Biteviye olmayan mantığın geliştirilmesi, Washington D.C.’de çekicilerin alınmasına benzer sonuçlar vermiştir? Çekiciler alındıktan sonra, yol kenarlarına park edilmez olmuştur. Trafiğin bir nemze rahatlamasını sağlasa bile bu çok mu isteniyordu? Masrafına ve yok ettiği olanaklara değer miydi? Uzun dönemli olarak bakıldığında trafik zamanla daha da ağırlaşmayacak mı? Şimdilerde yol kenarlarına park eden arabalardan dolayı trafiğin tıkalı olacağının anlaşılması bu yollara daha fazla araba gelmesini engellemiyor mu? Bu, trafik yoğunluğunun zaman içinde artış hızını kesen bir etmen değil mi?

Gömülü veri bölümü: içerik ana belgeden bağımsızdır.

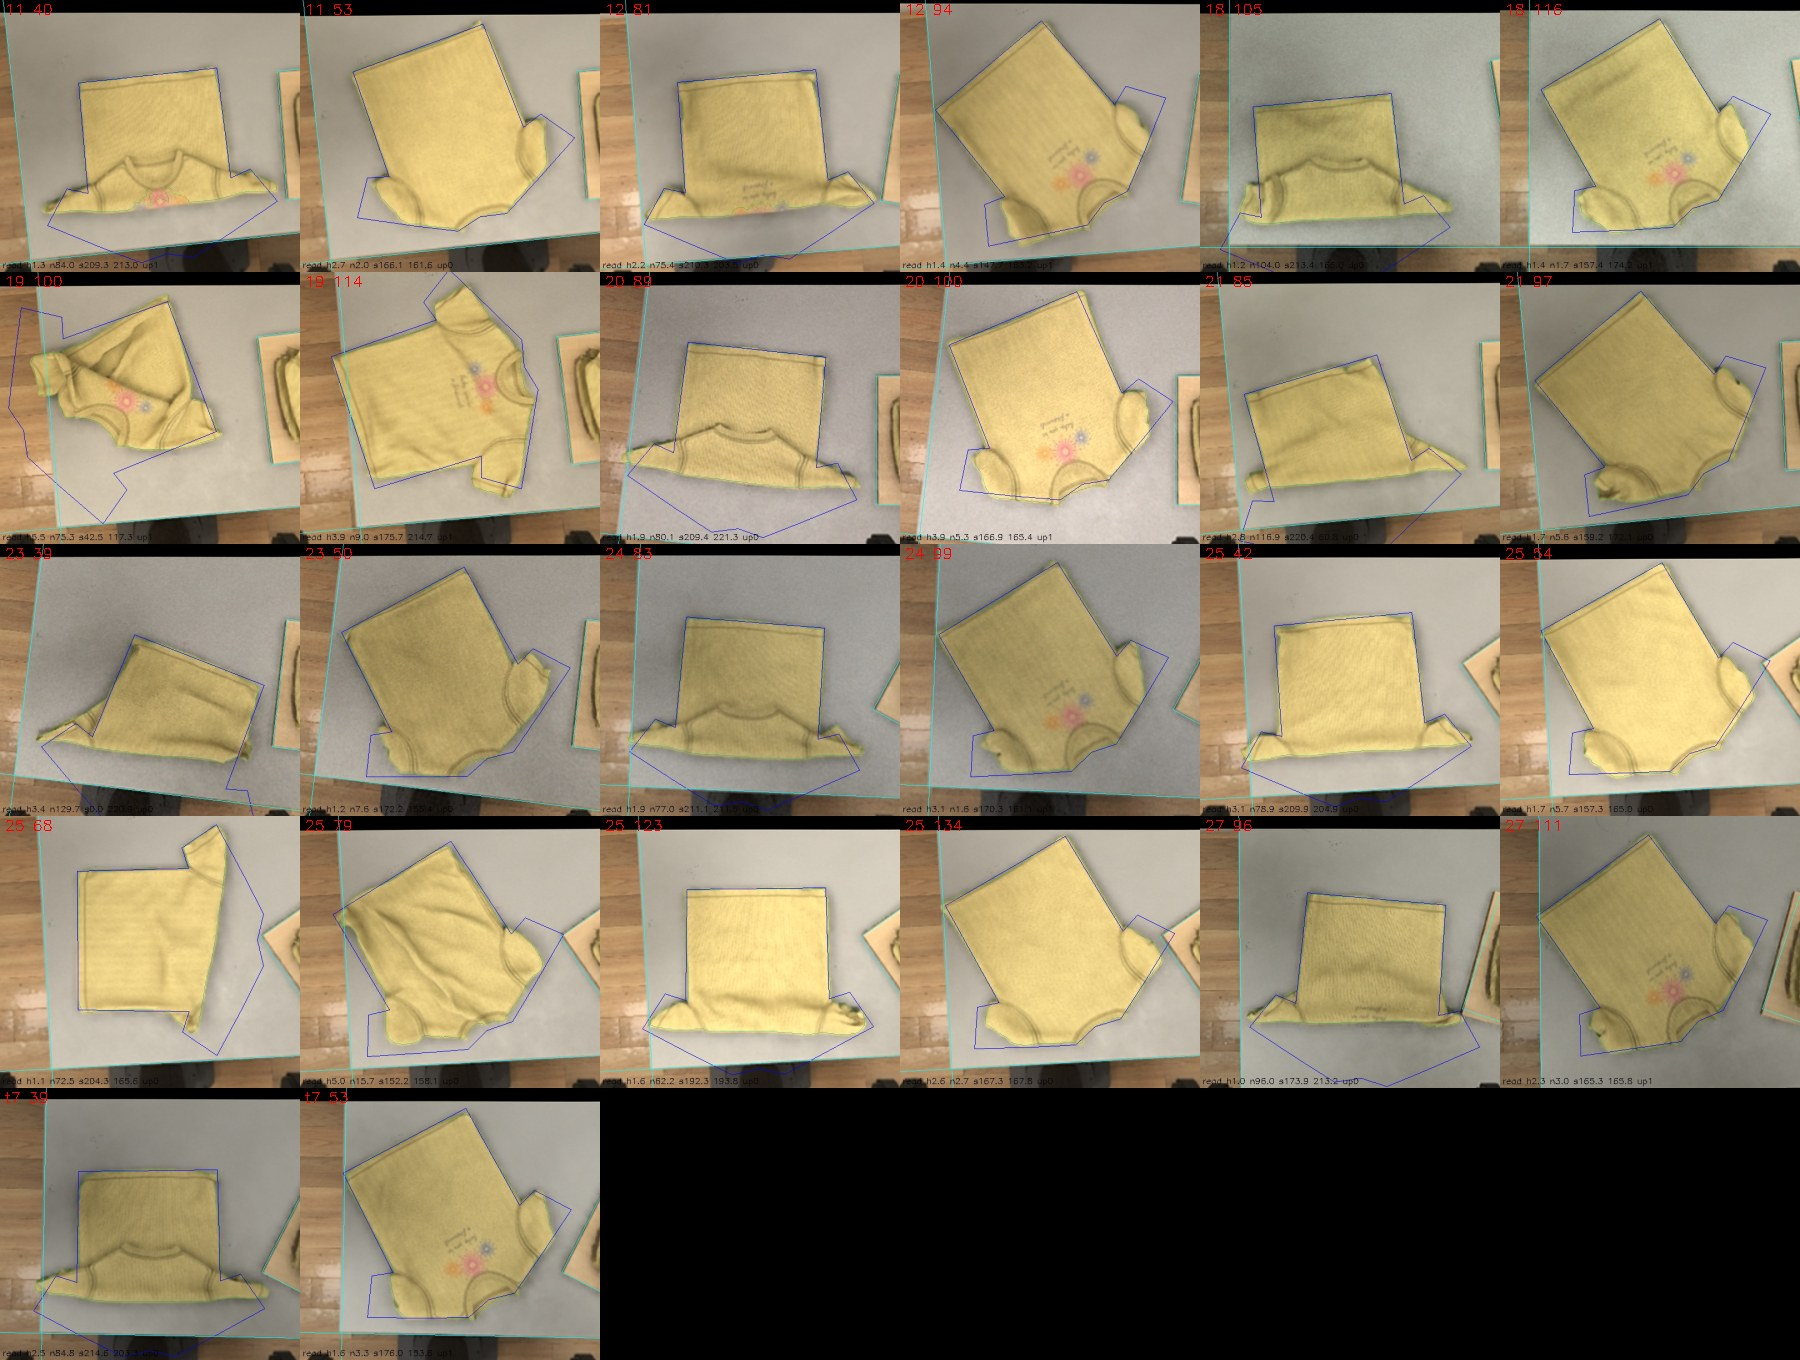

Mantık, uygulanmasında çıkan sorunları azaltıcı biçimde ve kullanılabilecek yeni mantık kurallarının geliştirilmesi yönünde gelişime açıktır. Biteviye olmayan mantık gibi sapmalar yeni bir mantığın ufkuna doğru ilerleme getirmez, eski mantığın ilerlemesini sağlayan yolda yer yer engel oluşturur, yer yer kestirme geçişler sağlar.